Sehari ia mengaku bisa menghabiskan bahan baku beras sebanyak 30 liter yang dihaluskan dengan alat penggiling menjadi tepung beras. Yang menjadi ciri khas dari Dodongkal yaitu wadah atau tempat untuk mengukus yang berupa anyaman bambu berbentuk kerucut seperti tumpeng atau disebut Aseupan. Nantinya kukusan berbentuk kerucut tersebut dimasukkan ke dalam alat pengukus yang disebut seeng.
"Untuk daunnya kita menggunakan daun pisang batu. Kita benar-benar menggunakan bahan tradisional dan bebas bahan pengawet,” tuturnya.
Di daerahnya ada 30 pedagang dodongkal. Wawan secara pribadi memiliki 5 pedagang keliling yang menggunakan sepeda motor. “Pemasarannya menggunakan motoris atau keliling, karena saat ini tidak ada tempat untuk berjualan dan memasarkannya,” katanya.
Untuk prosesnya pembuatannya mulai dari pukul 11.00 WIB hingga waktu subuh. Harganya bervariasi, tergantung ukuran dan pemesanan, mulai dari Rp 3.000 hingga Rp 100.000. “Kalau yang motoris Rp 3.000 - Rp 5.000 satu porsinya,” katanya.
Kudapan hasil kreativitas warga lokal di Kota Bogor berkembang lewat jejaring KIM. (Foto : Istimewa)

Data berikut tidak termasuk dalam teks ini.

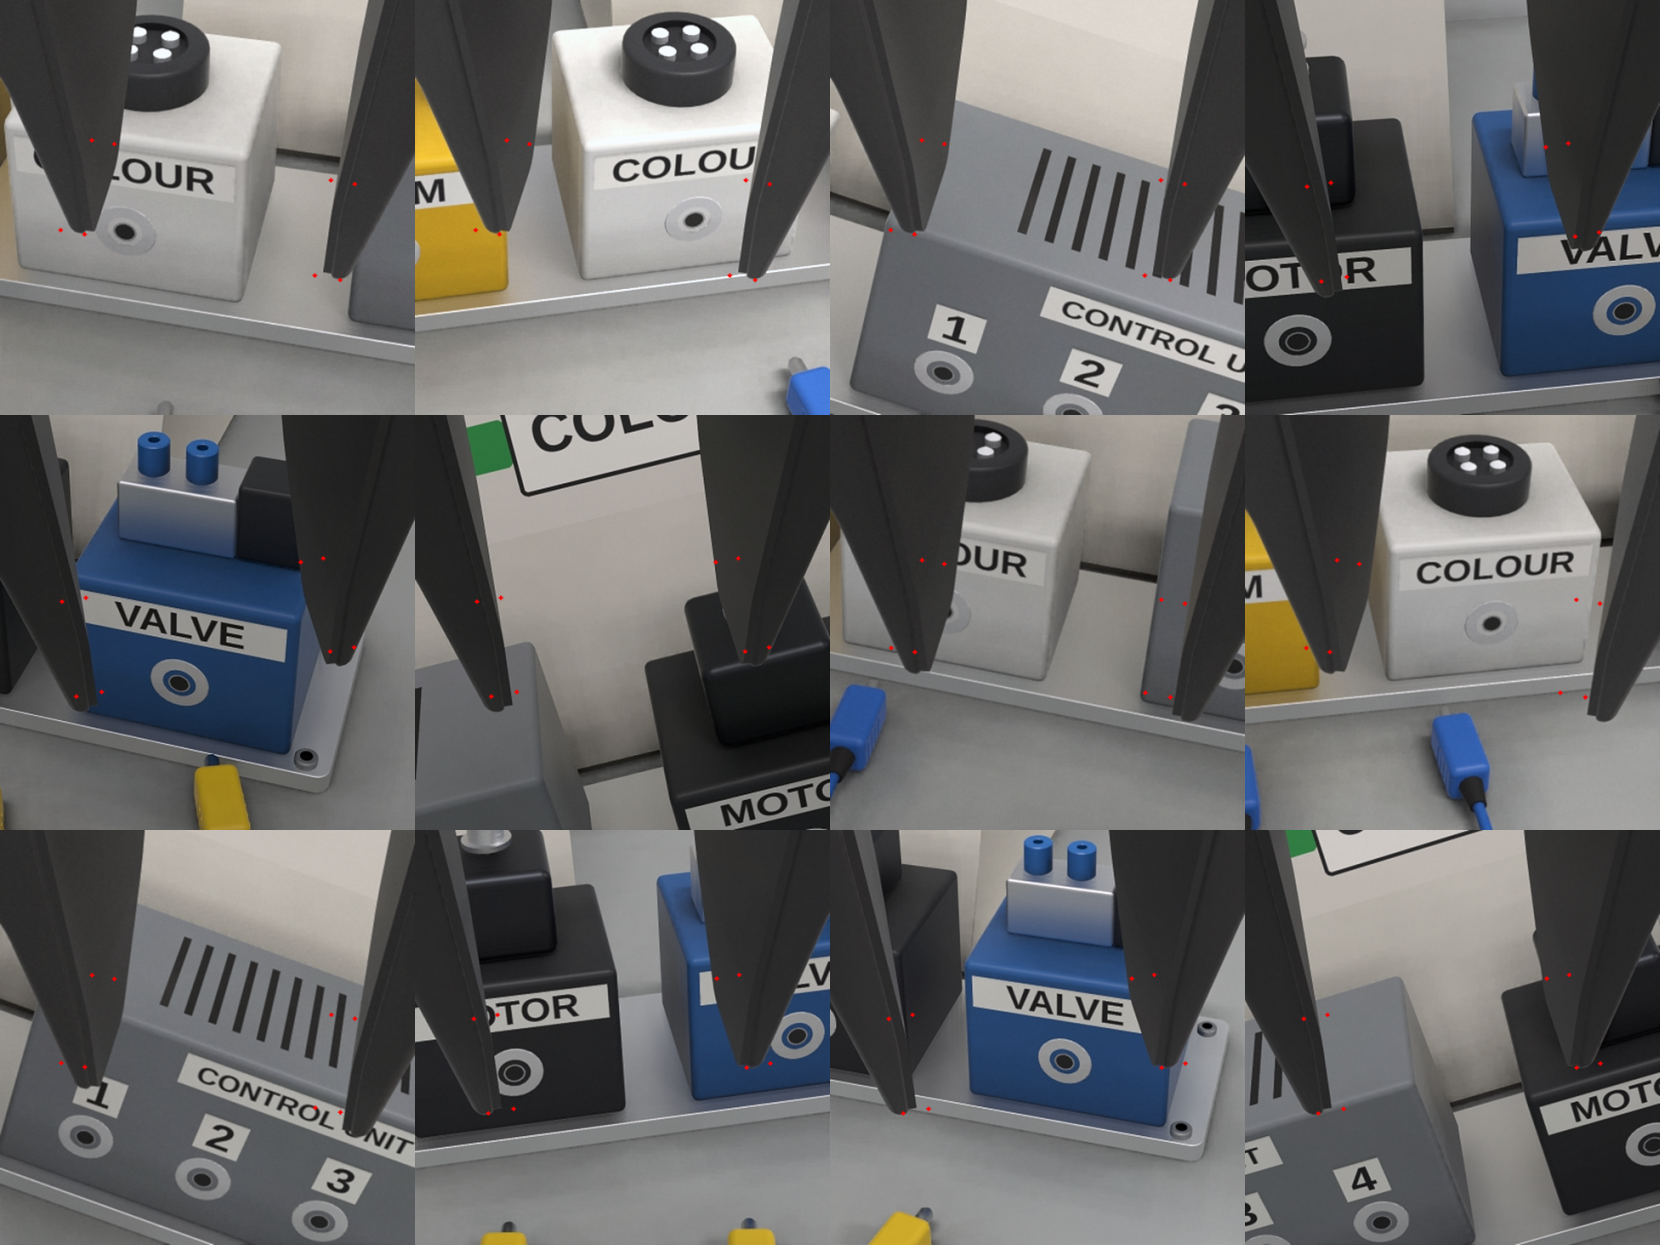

Wawan menginginkan adanya penelitian dari Pemkot Bogor atau IPB University mengenai tepung beras agar kuat lama dan kualitasnya tidak menurun, agar ke depan dodongkal bisa dibuat secara praktis dimanapun dan kapanpun. Sebab, saat ini belum ada tepung instan dodongkal di pasaran.